Enclosed is the an extract of the board schematics.

2352.sch.pdf

KR,

Tomas

  • 0
    TI__Mastermind 23675 points
    Hi Tomas,

    You should see a square wave and not a sine wave.
    How long are the traces?
    What is the loading at the Zynq?
    Does each signal line have solid ground beneath it?
    Any layout images you can share?
  • 0 in reply to Ross Pimentel
    Prodigy 80 points

    Hi, Ross,

    The traces are ~1560 mil long at the carrier board + a bit more at the module board. 

    The Zynq maximum die capacitance is 8 pF according to the datasheet (not including package capacitance). The probe has 1.8pF.

    Signals tracks are in Top and Bottom layers; Layers 2 and 5 are ground plane layers.

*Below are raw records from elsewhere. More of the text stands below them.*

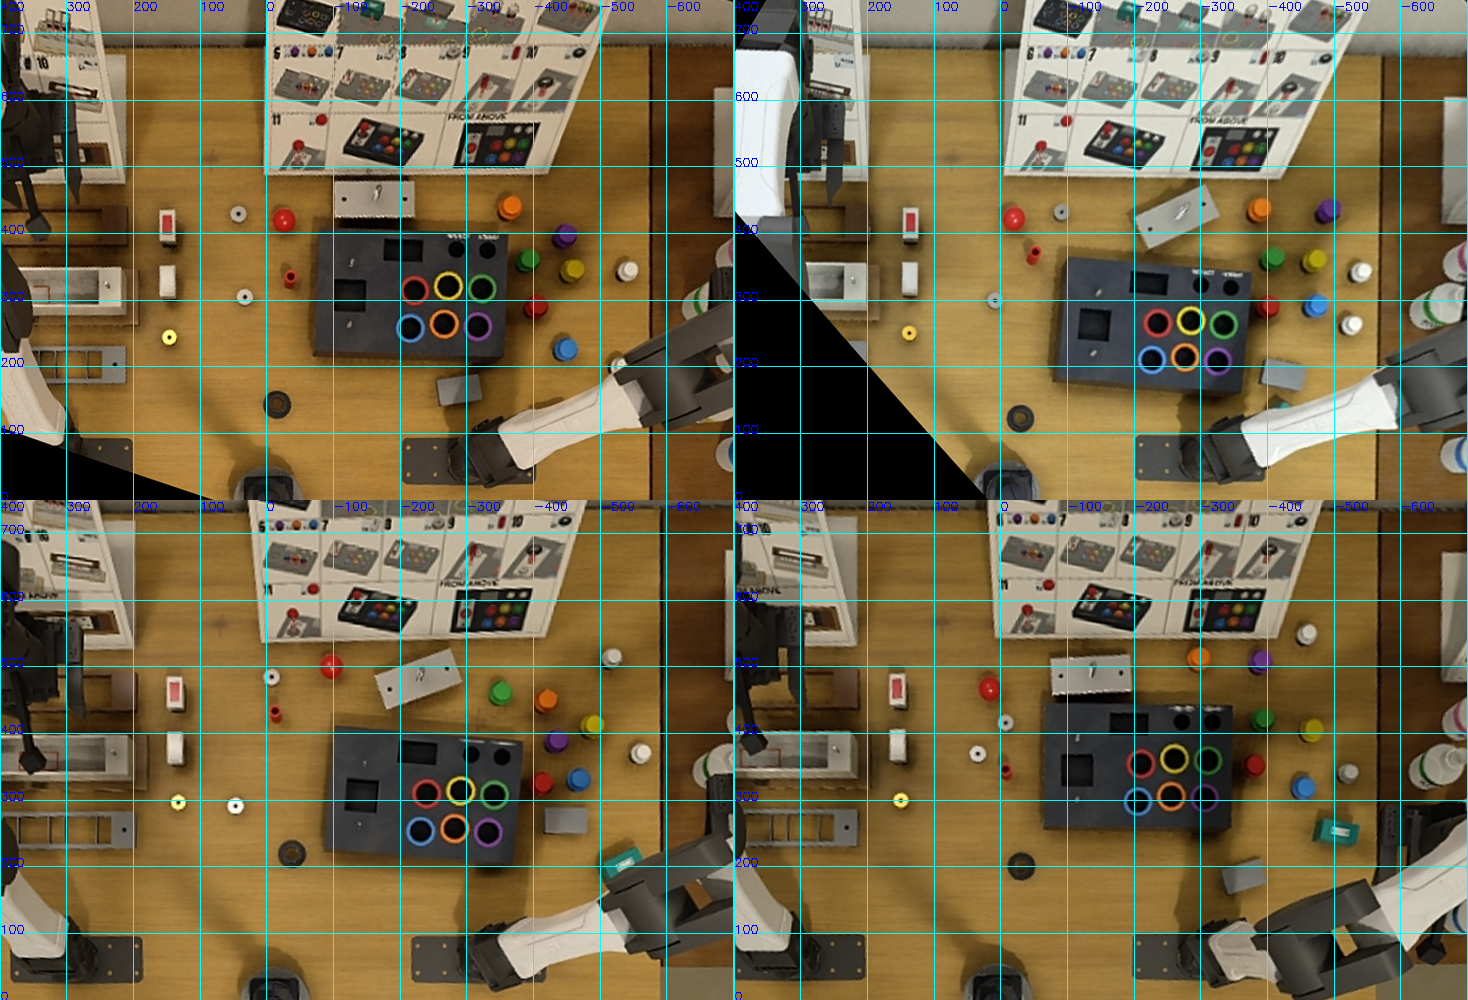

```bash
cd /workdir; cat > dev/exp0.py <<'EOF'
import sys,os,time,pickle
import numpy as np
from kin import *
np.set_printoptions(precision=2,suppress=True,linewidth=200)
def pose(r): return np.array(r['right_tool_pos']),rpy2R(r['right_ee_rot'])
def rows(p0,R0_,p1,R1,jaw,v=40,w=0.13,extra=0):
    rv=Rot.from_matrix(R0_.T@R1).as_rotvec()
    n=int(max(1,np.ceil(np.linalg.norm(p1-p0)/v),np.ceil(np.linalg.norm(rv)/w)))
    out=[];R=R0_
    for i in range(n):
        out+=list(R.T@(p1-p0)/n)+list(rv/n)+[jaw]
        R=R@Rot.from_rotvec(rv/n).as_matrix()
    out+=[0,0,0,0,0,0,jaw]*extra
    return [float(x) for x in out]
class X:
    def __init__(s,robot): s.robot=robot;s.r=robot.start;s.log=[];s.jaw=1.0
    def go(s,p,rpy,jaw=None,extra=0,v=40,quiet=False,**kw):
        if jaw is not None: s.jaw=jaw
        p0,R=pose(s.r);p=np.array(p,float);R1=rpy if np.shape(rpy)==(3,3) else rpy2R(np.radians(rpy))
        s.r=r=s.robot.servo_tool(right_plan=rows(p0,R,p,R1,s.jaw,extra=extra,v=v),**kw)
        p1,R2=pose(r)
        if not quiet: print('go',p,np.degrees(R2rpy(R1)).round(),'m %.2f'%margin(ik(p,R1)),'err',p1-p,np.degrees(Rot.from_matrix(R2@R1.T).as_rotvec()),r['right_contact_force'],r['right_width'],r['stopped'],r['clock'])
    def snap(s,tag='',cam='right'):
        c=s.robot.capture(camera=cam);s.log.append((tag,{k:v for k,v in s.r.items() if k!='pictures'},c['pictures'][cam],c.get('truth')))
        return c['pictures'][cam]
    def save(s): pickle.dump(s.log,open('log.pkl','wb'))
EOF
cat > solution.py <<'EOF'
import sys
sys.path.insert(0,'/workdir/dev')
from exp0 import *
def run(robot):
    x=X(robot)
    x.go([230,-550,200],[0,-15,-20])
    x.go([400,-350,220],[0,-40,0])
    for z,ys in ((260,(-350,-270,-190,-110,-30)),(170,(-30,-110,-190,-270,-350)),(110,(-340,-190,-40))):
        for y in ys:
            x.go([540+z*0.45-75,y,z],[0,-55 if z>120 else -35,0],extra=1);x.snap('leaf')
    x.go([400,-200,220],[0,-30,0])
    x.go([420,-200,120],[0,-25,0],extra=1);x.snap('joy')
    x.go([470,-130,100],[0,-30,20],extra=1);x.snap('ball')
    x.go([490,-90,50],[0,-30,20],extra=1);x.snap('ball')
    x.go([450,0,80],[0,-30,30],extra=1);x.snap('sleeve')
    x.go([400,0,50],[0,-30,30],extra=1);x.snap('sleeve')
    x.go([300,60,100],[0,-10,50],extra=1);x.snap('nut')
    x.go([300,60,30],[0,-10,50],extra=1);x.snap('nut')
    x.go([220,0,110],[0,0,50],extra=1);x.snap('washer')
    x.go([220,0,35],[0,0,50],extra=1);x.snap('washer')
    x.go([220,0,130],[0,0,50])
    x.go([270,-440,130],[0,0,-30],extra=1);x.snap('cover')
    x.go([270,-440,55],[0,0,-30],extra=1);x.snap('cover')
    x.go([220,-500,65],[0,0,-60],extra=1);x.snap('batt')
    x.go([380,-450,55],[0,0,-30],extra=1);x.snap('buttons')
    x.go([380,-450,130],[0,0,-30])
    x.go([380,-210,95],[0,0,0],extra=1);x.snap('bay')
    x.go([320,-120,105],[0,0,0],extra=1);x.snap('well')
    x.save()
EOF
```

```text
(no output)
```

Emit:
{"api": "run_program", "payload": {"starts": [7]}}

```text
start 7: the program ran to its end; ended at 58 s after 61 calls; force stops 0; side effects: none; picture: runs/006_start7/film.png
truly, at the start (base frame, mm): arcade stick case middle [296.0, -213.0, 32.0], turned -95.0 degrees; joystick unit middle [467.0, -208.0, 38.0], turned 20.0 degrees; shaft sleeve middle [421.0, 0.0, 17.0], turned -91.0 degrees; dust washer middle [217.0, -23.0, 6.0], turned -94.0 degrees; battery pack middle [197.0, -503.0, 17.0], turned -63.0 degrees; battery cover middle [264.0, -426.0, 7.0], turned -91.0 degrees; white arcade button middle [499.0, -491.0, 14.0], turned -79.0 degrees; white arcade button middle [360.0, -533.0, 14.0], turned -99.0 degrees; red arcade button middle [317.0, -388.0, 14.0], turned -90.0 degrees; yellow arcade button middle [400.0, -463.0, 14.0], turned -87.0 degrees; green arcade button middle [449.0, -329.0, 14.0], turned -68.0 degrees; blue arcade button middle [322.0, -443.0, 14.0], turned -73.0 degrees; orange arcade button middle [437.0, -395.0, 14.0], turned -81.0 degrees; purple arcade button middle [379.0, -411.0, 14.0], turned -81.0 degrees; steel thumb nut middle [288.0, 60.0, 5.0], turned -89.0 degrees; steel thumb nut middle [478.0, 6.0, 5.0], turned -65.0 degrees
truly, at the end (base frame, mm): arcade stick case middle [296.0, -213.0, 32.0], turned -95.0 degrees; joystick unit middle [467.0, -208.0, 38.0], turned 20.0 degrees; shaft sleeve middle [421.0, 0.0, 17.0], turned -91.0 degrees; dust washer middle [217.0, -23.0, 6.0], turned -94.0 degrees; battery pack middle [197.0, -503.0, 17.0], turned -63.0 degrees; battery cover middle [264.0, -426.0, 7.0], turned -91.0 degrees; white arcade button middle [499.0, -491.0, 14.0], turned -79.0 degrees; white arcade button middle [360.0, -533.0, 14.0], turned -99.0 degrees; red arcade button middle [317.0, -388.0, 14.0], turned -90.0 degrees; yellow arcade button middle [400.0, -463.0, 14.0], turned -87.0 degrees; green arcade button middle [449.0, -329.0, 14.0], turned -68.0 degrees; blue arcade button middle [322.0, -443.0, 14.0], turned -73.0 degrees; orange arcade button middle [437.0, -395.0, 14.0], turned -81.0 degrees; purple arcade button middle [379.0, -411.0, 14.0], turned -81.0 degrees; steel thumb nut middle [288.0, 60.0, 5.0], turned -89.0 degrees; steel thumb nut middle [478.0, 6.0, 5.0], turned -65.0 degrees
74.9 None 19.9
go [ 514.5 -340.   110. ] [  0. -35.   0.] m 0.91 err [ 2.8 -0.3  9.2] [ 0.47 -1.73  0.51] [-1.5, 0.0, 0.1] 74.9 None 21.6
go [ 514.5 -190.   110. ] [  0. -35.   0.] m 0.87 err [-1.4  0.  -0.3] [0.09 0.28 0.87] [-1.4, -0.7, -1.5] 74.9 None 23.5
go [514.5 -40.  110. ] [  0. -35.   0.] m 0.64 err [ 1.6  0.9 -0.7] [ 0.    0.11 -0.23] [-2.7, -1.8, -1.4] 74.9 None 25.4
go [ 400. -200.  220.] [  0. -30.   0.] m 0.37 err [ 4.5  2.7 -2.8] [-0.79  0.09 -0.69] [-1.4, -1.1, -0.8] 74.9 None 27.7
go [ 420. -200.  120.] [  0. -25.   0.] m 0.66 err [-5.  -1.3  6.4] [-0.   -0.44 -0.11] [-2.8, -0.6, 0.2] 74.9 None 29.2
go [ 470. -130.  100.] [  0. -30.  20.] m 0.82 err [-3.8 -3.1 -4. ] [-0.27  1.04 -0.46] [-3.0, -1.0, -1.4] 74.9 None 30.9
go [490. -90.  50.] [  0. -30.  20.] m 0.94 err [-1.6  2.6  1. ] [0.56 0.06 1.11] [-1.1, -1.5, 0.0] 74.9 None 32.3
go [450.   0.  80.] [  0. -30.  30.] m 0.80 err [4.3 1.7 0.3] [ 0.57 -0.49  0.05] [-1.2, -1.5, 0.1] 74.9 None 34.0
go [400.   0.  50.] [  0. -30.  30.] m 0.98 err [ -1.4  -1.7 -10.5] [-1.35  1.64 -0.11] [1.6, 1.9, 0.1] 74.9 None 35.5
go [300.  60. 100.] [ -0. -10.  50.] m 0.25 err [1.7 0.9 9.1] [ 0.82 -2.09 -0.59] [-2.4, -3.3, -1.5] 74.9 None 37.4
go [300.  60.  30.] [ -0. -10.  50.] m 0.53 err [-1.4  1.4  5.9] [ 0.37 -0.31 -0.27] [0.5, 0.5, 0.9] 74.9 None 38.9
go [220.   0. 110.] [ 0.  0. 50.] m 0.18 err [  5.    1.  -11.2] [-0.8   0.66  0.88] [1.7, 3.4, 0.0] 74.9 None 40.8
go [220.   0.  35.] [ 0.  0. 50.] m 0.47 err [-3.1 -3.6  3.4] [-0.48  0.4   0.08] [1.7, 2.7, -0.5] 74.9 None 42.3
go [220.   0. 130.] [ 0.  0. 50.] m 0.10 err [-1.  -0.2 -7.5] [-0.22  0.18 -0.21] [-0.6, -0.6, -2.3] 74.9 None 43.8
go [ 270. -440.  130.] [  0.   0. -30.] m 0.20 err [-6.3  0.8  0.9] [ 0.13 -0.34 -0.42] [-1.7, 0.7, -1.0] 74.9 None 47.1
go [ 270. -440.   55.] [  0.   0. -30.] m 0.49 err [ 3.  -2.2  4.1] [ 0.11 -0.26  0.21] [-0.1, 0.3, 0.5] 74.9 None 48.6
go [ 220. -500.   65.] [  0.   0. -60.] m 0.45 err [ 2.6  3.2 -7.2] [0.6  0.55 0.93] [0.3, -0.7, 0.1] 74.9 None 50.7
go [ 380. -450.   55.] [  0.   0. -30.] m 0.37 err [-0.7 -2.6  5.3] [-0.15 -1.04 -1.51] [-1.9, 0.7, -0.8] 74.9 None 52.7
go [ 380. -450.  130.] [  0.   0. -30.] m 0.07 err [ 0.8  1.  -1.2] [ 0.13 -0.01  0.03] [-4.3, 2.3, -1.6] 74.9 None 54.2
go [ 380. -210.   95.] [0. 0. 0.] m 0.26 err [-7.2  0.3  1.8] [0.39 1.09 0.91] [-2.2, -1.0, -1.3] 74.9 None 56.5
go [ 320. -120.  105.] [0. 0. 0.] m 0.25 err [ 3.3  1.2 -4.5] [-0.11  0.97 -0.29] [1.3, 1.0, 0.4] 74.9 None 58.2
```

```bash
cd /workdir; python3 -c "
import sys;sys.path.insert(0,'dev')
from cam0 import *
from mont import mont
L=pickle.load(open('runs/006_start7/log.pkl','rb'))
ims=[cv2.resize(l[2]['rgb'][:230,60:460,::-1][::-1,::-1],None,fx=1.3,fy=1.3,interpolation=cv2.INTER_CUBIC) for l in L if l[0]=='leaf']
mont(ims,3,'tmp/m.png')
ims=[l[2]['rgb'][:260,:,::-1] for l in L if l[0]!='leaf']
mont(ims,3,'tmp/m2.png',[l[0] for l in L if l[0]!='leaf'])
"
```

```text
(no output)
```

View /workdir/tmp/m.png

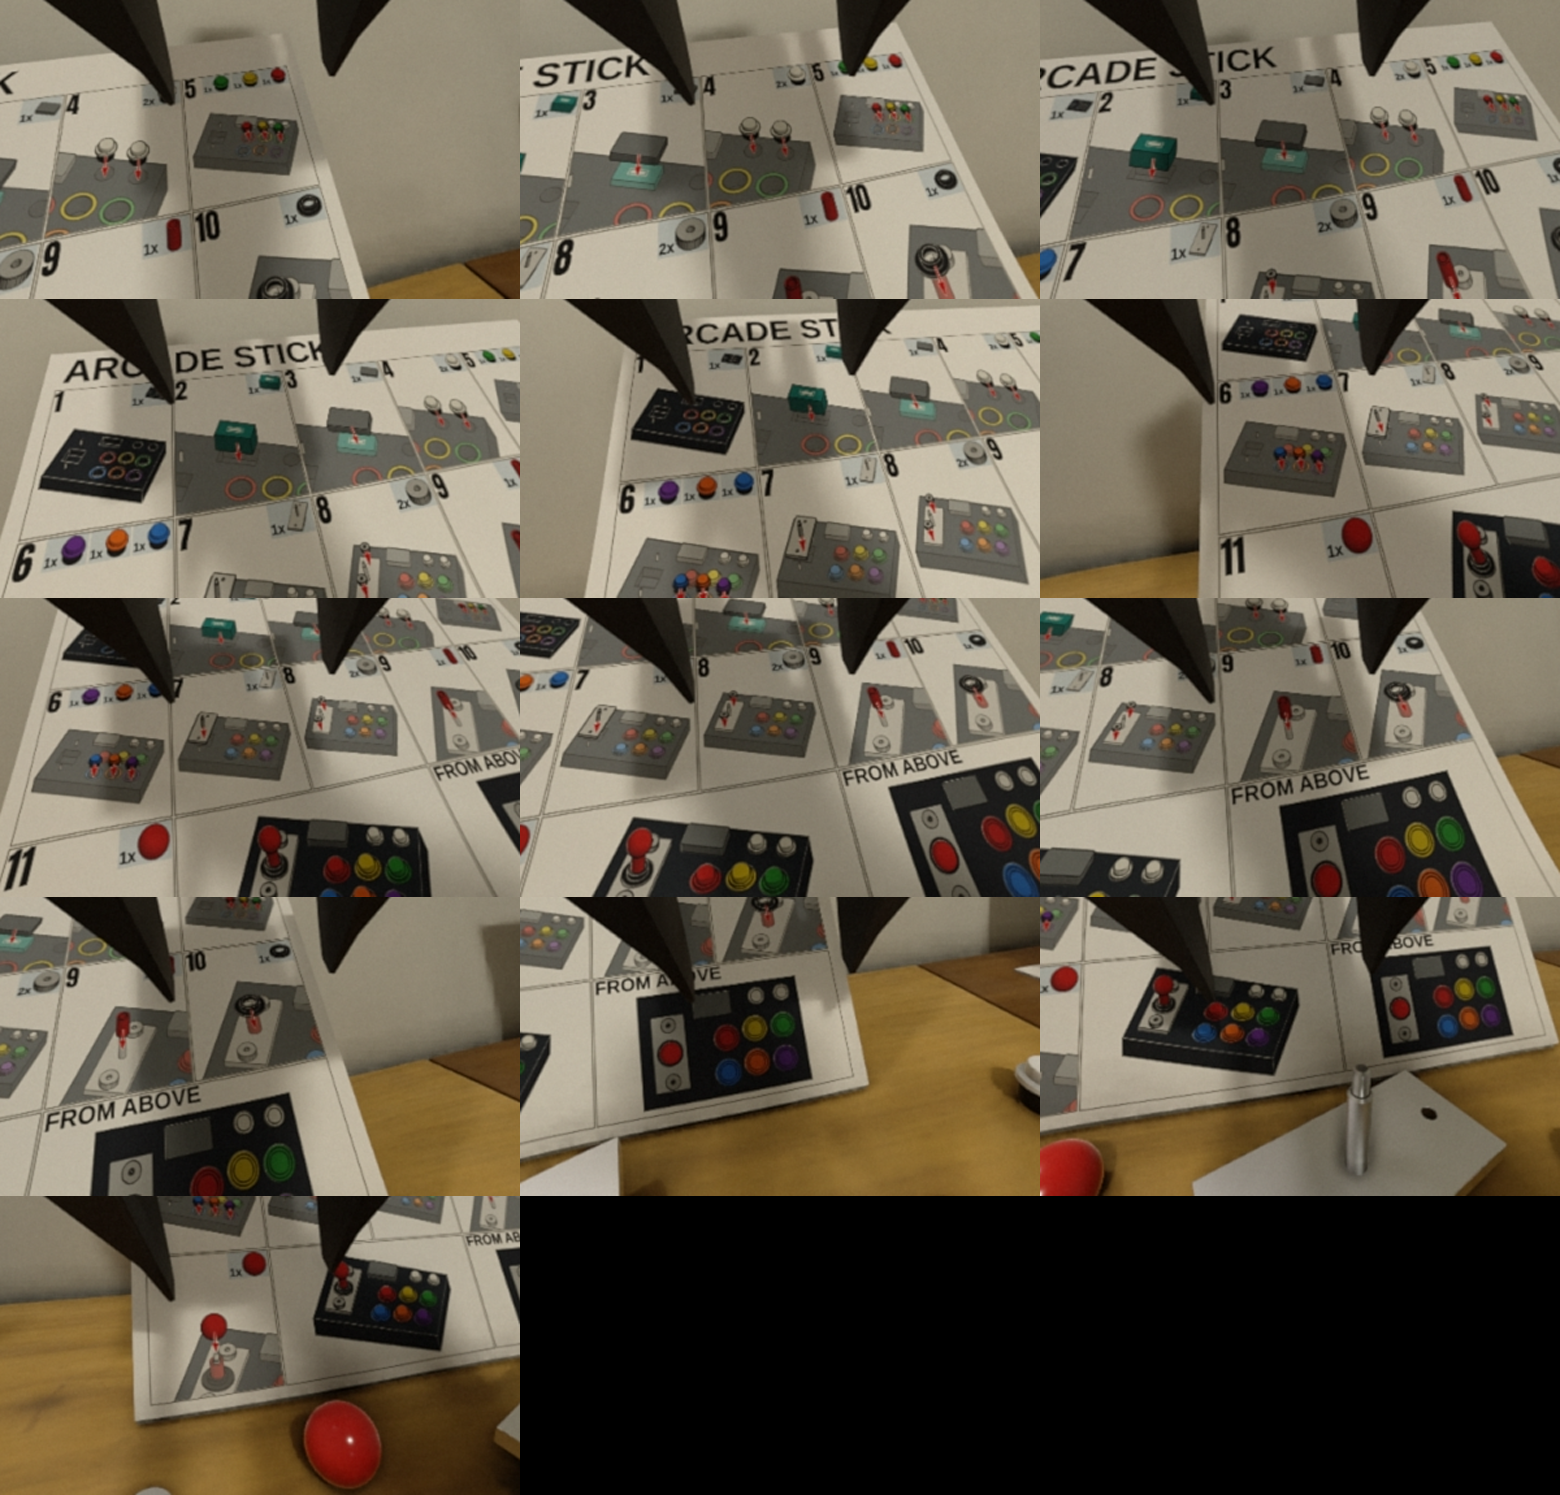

    Below you can see a part of the pcb board (I could share a pdf or the altium or the gerber files, if you prefer). The signal highlighted is the rx_clk:

    And the layer stack-up:

    Please advise if I you need any additional info. Thanks for the help!

    Tomas

  • 0 in reply to Tomas Correa
    Prodigy 80 points

    Hi,

    some additional information regarding this problem. I measured the tx_clk signal and the waveform is similar:

    TX_CLK                                                                                                      RX_CLK

     

    Then I removed the Zynq board and measured the Rx_clk (of course, there was no Tx_clk to be measured):

    rx_clk

    So, this is the kind of waveform I would expect to see. Next, I changed the TX_CLK pin strength and slew rate in the Zynq and got this waveform:

    tx_clk

    I searched to similar settings for the DP83867, but I could not really find. It seems that the PHY driver is too weak to the line, but its not really a long line with so much load. What do you think? Is there any other possibility or possible reason that the PHY driver does not have enough current to produce a square wave?

    KR,

    Tomas

  • 0 in reply to Tomas Correa
    TI__Mastermind 23675 points
    Hi Tomas,

    RGMII spec is for a max 5pF load. You might need to place a redriver in the path to reduce the rise/fall time.
    We do not have a register for increasing the drive strength of the IO.
  • 0 in reply to Ross Pimentel
    Prodigy 80 points

    Hi, Ross,

    I see. Would increasing the VDDIO voltage (from 1.8V to 2.5)  improve it a bit or you think that the external drive is my only chance?

    Regards,

    Tomas

  • 0 in reply to Tomas Correa
    TI__Mastermind 23675 points
    I would think so.
    There is not much drive strength with a 1.8V IO.
    The VOH/VOL numbers for a 1.8V IO are spec at 1mA load while 2.5V IO at 4mA.
    That extra 3mA might give you the needed boost.